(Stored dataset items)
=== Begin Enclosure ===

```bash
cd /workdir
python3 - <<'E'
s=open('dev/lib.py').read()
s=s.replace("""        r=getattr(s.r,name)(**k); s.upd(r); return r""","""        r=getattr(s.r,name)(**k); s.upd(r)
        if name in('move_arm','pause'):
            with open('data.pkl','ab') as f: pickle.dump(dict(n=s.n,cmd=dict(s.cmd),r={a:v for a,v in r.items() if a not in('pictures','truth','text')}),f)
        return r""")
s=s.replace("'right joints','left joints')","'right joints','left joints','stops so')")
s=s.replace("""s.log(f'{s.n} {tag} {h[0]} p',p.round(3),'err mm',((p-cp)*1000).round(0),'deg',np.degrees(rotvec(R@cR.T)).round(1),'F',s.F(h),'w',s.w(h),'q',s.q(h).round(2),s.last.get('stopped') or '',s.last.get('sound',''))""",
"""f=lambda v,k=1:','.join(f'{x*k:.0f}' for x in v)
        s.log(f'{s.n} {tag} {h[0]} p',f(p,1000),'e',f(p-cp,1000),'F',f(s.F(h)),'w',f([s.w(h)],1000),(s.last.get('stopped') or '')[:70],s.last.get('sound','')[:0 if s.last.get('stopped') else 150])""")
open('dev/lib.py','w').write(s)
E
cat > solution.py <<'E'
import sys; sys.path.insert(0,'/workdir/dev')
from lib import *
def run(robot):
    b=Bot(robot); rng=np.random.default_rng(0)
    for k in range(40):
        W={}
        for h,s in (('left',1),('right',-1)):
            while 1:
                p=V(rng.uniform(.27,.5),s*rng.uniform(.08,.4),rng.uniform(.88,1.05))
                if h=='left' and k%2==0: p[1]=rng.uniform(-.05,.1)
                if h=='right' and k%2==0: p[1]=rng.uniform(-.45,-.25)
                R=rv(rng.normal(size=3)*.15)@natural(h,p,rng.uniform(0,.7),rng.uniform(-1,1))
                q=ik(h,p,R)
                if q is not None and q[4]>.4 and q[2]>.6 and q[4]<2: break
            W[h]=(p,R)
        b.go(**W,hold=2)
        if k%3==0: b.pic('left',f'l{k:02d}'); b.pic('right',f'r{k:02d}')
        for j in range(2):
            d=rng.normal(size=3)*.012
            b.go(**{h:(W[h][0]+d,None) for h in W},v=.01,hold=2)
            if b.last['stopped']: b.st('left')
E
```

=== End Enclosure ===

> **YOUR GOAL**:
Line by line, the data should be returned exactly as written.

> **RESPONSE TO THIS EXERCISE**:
```bash
cd /workdir
python3 - <<'E'
s=open('dev/lib.py').read()
s=s.replace("""        r=getattr(s.r,name)(**k); s.upd(r); return r""","""        r=getattr(s.r,name)(**k); s.upd(r)
        if name in('move_arm','pause'):
            with open('data.pkl','ab') as f: pickle.dump(dict(n=s.n,cmd=dict(s.cmd),r={a:v for a,v in r.items() if a not in('pictures','truth','text')}),f)
        return r""")
s=s.replace("'right joints','left joints')","'right joints','left joints','stops so')")
s=s.replace("""s.log(f'{s.n} {tag} {h[0]} p',p.round(3),'err mm',((p-cp)*1000).round(0),'deg',np.degrees(rotvec(R@cR.T)).round(1),'F',s.F(h),'w',s.w(h),'q',s.q(h).round(2),s.last.get('stopped') or '',s.last.get('sound',''))""",
"""f=lambda v,k=1:','.join(f'{x*k:.0f}' for x in v)
        s.log(f'{s.n} {tag} {h[0]} p',f(p,1000),'e',f(p-cp,1000),'F',f(s.F(h)),'w',f([s.w(h)],1000),(s.last.get('stopped') or '')[:70],s.last.get('sound','')[:0 if s.last.get('stopped') else 150])""")
open('dev/lib.py','w').write(s)
E
cat > solution.py <<'E'
import sys; sys.path.insert(0,'/workdir/dev')
from lib import *
def run(robot):
    b=Bot(robot); rng=np.random.default_rng(0)
    for k in range(40):
        W={}
        for h,s in (('left',1),('right',-1)):
            while 1:
                p=V(rng.uniform(.27,.5),s*rng.uniform(.08,.4),rng.uniform(.88,1.05))
                if h=='left' and k%2==0: p[1]=rng.uniform(-.05,.1)
                if h=='right' and k%2==0: p[1]=rng.uniform(-.45,-.25)
                R=rv(rng.normal(size=3)*.15)@natural(h,p,rng.uniform(0,.7),rng.uniform(-1,1))
                q=ik(h,p,R)
                if q is not None and q[4]>.4 and q[2]>.6 and q[4]<2: break
            W[h]=(p,R)
        b.go(**W,hold=2)
        if k%3==0: b.pic('left',f'l{k:02d}'); b.pic('right',f'r{k:02d}')
        for j in range(2):
            d=rng.normal(size=3)*.012
            b.go(**{h:(W[h][0]+d,None) for h in W},v=.01,hold=2)
            if b.last['stopped']: b.st('left')
E
```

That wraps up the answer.